Mme Corinne Féret. Quelle honte !

M. Stéphane Ravier. En ce moment même, des patients sont abandonnés aux urgences, d’autres dorment des jours entiers sur un brancard, des hommes et des femmes attendent leur opération ou leur dialyse. Tout cela se passe ici, en France, en 2024.

À défaut de grande ambition au sein de la Haute Assemblée, je me replierai sur un vote en faveur des amendements visant à réduire la voilure de l’AME.

La suppression de cette aide, que vous avez pourtant eu le courage de voter l’année dernière, mes chers collègues, est une urgence ; les crédits ainsi libérés doivent être affectés en priorité à la restructuration médicale et hospitalière, au bénéfice, d’abord, de nos compatriotes.

Mme Corinne Féret. Honte à vous !

Mme Laurence Rossignol. Il ment et il sait qu’il ment !

Mme la présidente. La parole est à M. Daniel Chasseing.

M. Daniel Chasseing. Madame la présidente, madame la ministre, mes chers collègues, les crédits attribués à la mission « Santé » pour 2025 s’élèvent à 1,6 milliard d’euros. Cette baisse importante s’explique par la diminution d’un milliard d’euros du programme correspondant à des fonds européens destinés à l’investissement dans le secteur hospitalier.

Si l’on écarte ce programme, les crédits de la mission diminuent de 4 %, tandis que ceux de l’aide médicale de l’État progressent de 9 %.

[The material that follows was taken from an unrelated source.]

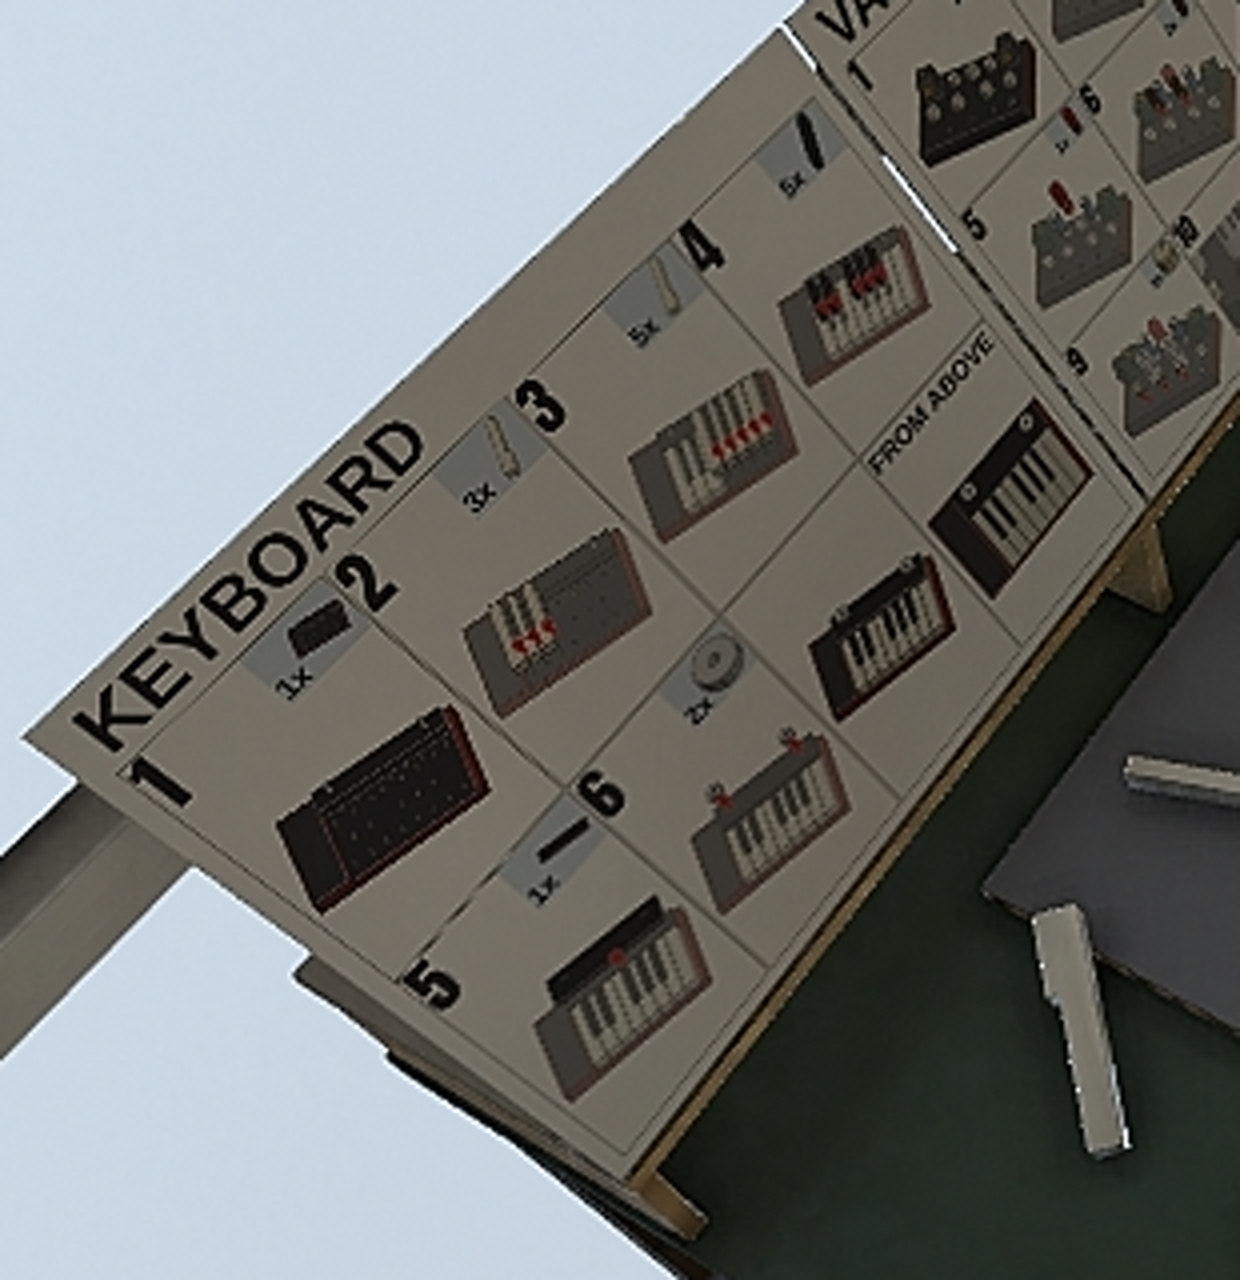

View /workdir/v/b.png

Le programme 204 « Prévention, sécurité sanitaire et offre de soins » subit une baisse de ses crédits de 18 %. Malgré cette diminution importante, il convient de saluer le maintien de la subvention à l’Institut national du cancer, sujet régulièrement abordé dans notre commission, notamment il y a un mois, lors de l’examen de la proposition de loi visant à améliorer la prise en charge des soins et dispositifs spécifiques au traitement du cancer du sein par l’assurance maladie. Le cancer, première cause de mortalité en France, touche de plus en plus de personnes de moins de 50 ans ; l’Inca doit être en mesure de mener à bien ses missions.

Au sein du programme 183, la dotation au fonds d’indemnisation des victimes de l’amiante (Fiva) demeure stable, à 8 millions d’euros ; pour autant, compte tenu de la dégradation de la branche accidents du travail et maladies professionnelles (AT-MP), son augmentation sera nécessaire.

Enfin, l’AME représente 80 % des crédits de la mission « Santé ». Ce dispositif figure parmi les plus généreux d’Europe, avec une couverture complète des étrangers en situation irrégulière au-delà de trois mois de résidence. Les crédits concernés s’élèvent à 1,319 milliard d’euros en 2025, dont 72 millions d’euros en complément du financement de 2024, essentiellement en raison de l’augmentation constante du nombre de bénéficiaires : plus de 20 % depuis 2022, dont un quart de mineurs.

Je partage l’analyse de Mme le rapporteur pour avis de la commission des affaires sociales : une baisse des crédits de l’AME sans réforme l’accompagnant pénaliserait les établissements et les professionnels de santé, qui devraient absorber cette moindre couverture.

Vu notre contexte budgétaire, je souscris à l’idée d’une meilleure maîtrise des dépenses d’AME qui permette toutefois de continuer à assurer la prise en charge des soins urgents, entendus dans le cadre d’une définition large.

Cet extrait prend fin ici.